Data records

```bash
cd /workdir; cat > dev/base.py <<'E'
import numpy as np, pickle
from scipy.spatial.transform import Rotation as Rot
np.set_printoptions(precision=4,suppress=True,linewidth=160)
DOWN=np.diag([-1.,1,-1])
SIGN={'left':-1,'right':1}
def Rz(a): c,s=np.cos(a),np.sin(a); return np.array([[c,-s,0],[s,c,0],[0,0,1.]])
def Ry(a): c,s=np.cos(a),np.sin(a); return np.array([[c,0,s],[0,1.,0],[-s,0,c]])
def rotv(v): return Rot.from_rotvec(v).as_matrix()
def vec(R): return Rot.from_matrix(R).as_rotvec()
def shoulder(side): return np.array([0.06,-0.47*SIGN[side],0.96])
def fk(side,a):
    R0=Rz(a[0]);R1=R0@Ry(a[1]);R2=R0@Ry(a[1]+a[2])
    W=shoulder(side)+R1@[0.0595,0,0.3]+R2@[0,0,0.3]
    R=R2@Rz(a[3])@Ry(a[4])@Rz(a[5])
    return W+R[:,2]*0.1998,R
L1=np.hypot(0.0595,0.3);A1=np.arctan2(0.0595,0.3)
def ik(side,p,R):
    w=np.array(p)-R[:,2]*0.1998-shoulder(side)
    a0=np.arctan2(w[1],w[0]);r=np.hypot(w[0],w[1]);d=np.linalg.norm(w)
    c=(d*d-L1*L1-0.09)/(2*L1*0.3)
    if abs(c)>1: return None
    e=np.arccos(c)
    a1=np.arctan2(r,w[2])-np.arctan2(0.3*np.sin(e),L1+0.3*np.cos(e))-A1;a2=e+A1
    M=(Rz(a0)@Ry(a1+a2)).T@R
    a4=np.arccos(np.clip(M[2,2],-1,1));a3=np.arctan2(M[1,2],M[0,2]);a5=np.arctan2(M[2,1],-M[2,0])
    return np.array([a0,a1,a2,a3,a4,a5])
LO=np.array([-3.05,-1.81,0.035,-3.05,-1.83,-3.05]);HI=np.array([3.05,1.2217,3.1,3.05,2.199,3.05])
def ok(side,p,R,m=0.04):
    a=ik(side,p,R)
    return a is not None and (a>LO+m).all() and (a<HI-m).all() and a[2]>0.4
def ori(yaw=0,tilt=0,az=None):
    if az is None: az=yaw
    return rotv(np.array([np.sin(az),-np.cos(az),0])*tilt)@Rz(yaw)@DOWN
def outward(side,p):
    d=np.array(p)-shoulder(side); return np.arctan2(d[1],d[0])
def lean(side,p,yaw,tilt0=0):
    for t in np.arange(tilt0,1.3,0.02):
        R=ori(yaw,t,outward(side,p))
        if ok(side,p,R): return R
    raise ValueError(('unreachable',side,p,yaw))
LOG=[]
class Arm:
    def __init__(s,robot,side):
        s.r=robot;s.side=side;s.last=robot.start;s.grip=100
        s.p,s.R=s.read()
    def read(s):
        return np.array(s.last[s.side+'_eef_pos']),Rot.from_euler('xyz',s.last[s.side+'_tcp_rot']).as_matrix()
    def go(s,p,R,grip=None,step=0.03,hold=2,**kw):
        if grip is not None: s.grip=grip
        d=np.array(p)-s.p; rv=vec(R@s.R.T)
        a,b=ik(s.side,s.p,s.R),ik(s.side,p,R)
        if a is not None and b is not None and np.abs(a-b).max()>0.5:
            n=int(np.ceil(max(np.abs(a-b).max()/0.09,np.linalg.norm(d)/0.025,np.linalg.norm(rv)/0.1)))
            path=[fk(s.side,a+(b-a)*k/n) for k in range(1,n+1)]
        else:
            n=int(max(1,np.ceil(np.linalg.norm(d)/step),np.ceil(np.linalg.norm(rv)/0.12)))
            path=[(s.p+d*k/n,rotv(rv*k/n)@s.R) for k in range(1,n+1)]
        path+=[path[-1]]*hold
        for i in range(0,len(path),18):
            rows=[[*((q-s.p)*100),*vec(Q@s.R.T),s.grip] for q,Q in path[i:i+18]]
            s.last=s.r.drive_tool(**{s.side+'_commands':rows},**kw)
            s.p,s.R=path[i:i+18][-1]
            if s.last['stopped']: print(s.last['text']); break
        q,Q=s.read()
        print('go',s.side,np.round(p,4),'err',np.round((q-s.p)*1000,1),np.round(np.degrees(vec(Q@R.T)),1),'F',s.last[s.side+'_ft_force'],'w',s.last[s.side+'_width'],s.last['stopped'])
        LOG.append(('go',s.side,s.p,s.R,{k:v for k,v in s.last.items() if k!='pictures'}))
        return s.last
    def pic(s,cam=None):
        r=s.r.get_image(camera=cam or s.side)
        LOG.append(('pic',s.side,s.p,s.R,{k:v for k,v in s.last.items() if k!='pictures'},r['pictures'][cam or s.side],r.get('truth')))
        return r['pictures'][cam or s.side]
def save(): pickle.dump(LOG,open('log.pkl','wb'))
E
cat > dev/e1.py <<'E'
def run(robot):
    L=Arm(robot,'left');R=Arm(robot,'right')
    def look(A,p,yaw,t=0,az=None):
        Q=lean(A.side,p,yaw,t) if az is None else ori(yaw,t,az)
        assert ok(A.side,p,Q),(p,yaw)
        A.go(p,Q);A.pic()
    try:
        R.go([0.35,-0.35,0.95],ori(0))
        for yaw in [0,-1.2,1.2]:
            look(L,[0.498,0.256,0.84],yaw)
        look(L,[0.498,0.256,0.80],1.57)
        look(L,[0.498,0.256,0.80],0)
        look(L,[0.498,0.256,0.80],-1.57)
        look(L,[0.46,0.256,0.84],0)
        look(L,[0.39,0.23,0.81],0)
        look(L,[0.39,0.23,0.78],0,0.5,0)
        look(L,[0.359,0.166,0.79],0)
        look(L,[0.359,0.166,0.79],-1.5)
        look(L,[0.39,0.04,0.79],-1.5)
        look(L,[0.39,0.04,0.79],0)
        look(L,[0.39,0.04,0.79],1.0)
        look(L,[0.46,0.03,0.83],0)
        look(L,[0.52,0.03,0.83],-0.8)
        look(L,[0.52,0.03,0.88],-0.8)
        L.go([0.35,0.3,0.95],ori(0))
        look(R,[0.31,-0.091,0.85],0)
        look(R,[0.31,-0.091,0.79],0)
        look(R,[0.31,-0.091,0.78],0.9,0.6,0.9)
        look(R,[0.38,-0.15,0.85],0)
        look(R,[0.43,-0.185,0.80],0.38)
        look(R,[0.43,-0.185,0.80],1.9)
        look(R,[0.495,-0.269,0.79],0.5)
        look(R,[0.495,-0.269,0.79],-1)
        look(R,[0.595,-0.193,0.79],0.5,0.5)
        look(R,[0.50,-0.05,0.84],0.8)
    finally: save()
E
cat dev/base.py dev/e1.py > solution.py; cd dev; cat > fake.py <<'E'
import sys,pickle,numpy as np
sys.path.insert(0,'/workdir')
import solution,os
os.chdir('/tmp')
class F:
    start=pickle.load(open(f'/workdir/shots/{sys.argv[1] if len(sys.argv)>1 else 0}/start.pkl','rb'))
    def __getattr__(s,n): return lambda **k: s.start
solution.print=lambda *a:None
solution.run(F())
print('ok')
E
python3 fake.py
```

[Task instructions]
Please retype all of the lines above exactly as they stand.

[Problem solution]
```bash
cd /workdir; cat > dev/base.py <<'E'
import numpy as np, pickle
from scipy.spatial.transform import Rotation as Rot
np.set_printoptions(precision=4,suppress=True,linewidth=160)
DOWN=np.diag([-1.,1,-1])
SIGN={'left':-1,'right':1}
def Rz(a): c,s=np.cos(a),np.sin(a); return np.array([[c,-s,0],[s,c,0],[0,0,1.]])
def Ry(a): c,s=np.cos(a),np.sin(a); return np.array([[c,0,s],[0,1.,0],[-s,0,c]])
def rotv(v): return Rot.from_rotvec(v).as_matrix()
def vec(R): return Rot.from_matrix(R).as_rotvec()
def shoulder(side): return np.array([0.06,-0.47*SIGN[side],0.96])
def fk(side,a):
    R0=Rz(a[0]);R1=R0@Ry(a[1]);R2=R0@Ry(a[1]+a[2])
    W=shoulder(side)+R1@[0.0595,0,0.3]+R2@[0,0,0.3]
    R=R2@Rz(a[3])@Ry(a[4])@Rz(a[5])
    return W+R[:,2]*0.1998,R
L1=np.hypot(0.0595,0.3);A1=np.arctan2(0.0595,0.3)
def ik(side,p,R):
    w=np.array(p)-R[:,2]*0.1998-shoulder(side)
    a0=np.arctan2(w[1],w[0]);r=np.hypot(w[0],w[1]);d=np.linalg.norm(w)
    c=(d*d-L1*L1-0.09)/(2*L1*0.3)
    if abs(c)>1: return None
    e=np.arccos(c)
    a1=np.arctan2(r,w[2])-np.arctan2(0.3*np.sin(e),L1+0.3*np.cos(e))-A1;a2=e+A1
    M=(Rz(a0)@Ry(a1+a2)).T@R
    a4=np.arccos(np.clip(M[2,2],-1,1));a3=np.arctan2(M[1,2],M[0,2]);a5=np.arctan2(M[2,1],-M[2,0])
    return np.array([a0,a1,a2,a3,a4,a5])
LO=np.array([-3.05,-1.81,0.035,-3.05,-1.83,-3.05]);HI=np.array([3.05,1.2217,3.1,3.05,2.199,3.05])
def ok(side,p,R,m=0.04):
    a=ik(side,p,R)
    return a is not None and (a>LO+m).all() and (a<HI-m).all() and a[2]>0.4
def ori(yaw=0,tilt=0,az=None):
    if az is None: az=yaw
    return rotv(np.array([np.sin(az),-np.cos(az),0])*tilt)@Rz(yaw)@DOWN
def outward(side,p):
    d=np.array(p)-shoulder(side); return np.arctan2(d[1],d[0])
def lean(side,p,yaw,tilt0=0):
    for t in np.arange(tilt0,1.3,0.02):
        R=ori(yaw,t,outward(side,p))
        if ok(side,p,R): return R
    raise ValueError(('unreachable',side,p,yaw))
LOG=[]
class Arm:
    def __init__(s,robot,side):
        s.r=robot;s.side=side;s.last=robot.start;s.grip=100
        s.p,s.R=s.read()
    def read(s):
        return np.array(s.last[s.side+'_eef_pos']),Rot.from_euler('xyz',s.last[s.side+'_tcp_rot']).as_matrix()
    def go(s,p,R,grip=None,step=0.03,hold=2,**kw):
        if grip is not None: s.grip=grip
        d=np.array(p)-s.p; rv=vec(R@s.R.T)
        a,b=ik(s.side,s.p,s.R),ik(s.side,p,R)
        if a is not None and b is not None and np.abs(a-b).max()>0.5:
            n=int(np.ceil(max(np.abs(a-b).max()/0.09,np.linalg.norm(d)/0.025,np.linalg.norm(rv)/0.1)))
            path=[fk(s.side,a+(b-a)*k/n) for k in range(1,n+1)]
        else:
            n=int(max(1,np.ceil(np.linalg.norm(d)/step),np.ceil(np.linalg.norm(rv)/0.12)))
            path=[(s.p+d*k/n,rotv(rv*k/n)@s.R) for k in range(1,n+1)]
        path+=[path[-1]]*hold
        for i in range(0,len(path),18):
            rows=[[*((q-s.p)*100),*vec(Q@s.R.T),s.grip] for q,Q in path[i:i+18]]
            s.last=s.r.drive_tool(**{s.side+'_commands':rows},**kw)
            s.p,s.R=path[i:i+18][-1]
            if s.last['stopped']: print(s.last['text']); break
        q,Q=s.read()
        print('go',s.side,np.round(p,4),'err',np.round((q-s.p)*1000,1),np.round(np.degrees(vec(Q@R.T)),1),'F',s.last[s.side+'_ft_force'],'w',s.last[s.side+'_width'],s.last['stopped'])
        LOG.append(('go',s.side,s.p,s.R,{k:v for k,v in s.last.items() if k!='pictures'}))
        return s.last
    def pic(s,cam=None):
        r=s.r.get_image(camera=cam or s.side)
        LOG.append(('pic',s.side,s.p,s.R,{k:v for k,v in s.last.items() if k!='pictures'},r['pictures'][cam or s.side],r.get('truth')))
        return r['pictures'][cam or s.side]
def save(): pickle.dump(LOG,open('log.pkl','wb'))
E
cat > dev/e1.py <<'E'
def run(robot):
    L=Arm(robot,'left');R=Arm(robot,'right')
    def look(A,p,yaw,t=0,az=None):
        Q=lean(A.side,p,yaw,t) if az is None else ori(yaw,t,az)
        assert ok(A.side,p,Q),(p,yaw)
        A.go(p,Q);A.pic()
    try:
        R.go([0.35,-0.35,0.95],ori(0))
        for yaw in [0,-1.2,1.2]:
            look(L,[0.498,0.256,0.84],yaw)
        look(L,[0.498,0.256,0.80],1.57)
        look(L,[0.498,0.256,0.80],0)
        look(L,[0.498,0.256,0.80],-1.57)
        look(L,[0.46,0.256,0.84],0)
        look(L,[0.39,0.23,0.81],0)
        look(L,[0.39,0.23,0.78],0,0.5,0)
        look(L,[0.359,0.166,0.79],0)
        look(L,[0.359,0.166,0.79],-1.5)
        look(L,[0.39,0.04,0.79],-1.5)
        look(L,[0.39,0.04,0.79],0)
        look(L,[0.39,0.04,0.79],1.0)
        look(L,[0.46,0.03,0.83],0)
        look(L,[0.52,0.03,0.83],-0.8)
        look(L,[0.52,0.03,0.88],-0.8)
        L.go([0.35,0.3,0.95],ori(0))
        look(R,[0.31,-0.091,0.85],0)
        look(R,[0.31,-0.091,0.79],0)
        look(R,[0.31,-0.091,0.78],0.9,0.6,0.9)
        look(R,[0.38,-0.15,0.85],0)
        look(R,[0.43,-0.185,0.80],0.38)
        look(R,[0.43,-0.185,0.80],1.9)
        look(R,[0.495,-0.269,0.79],0.5)
        look(R,[0.495,-0.269,0.79],-1)
        look(R,[0.595,-0.193,0.79],0.5,0.5)
        look(R,[0.50,-0.05,0.84],0.8)
    finally: save()
E
cat dev/base.py dev/e1.py > solution.py; cd dev; cat > fake.py <<'E'
import sys,pickle,numpy as np
sys.path.insert(0,'/workdir')
import solution,os
os.chdir('/tmp')
class F:
    start=pickle.load(open(f'/workdir/shots/{sys.argv[1] if len(sys.argv)>1 else 0}/start.pkl','rb'))
    def __getattr__(s,n): return lambda **k: s.start
solution.print=lambda *a:None
solution.run(F())
print('ok')
E
python3 fake.py
```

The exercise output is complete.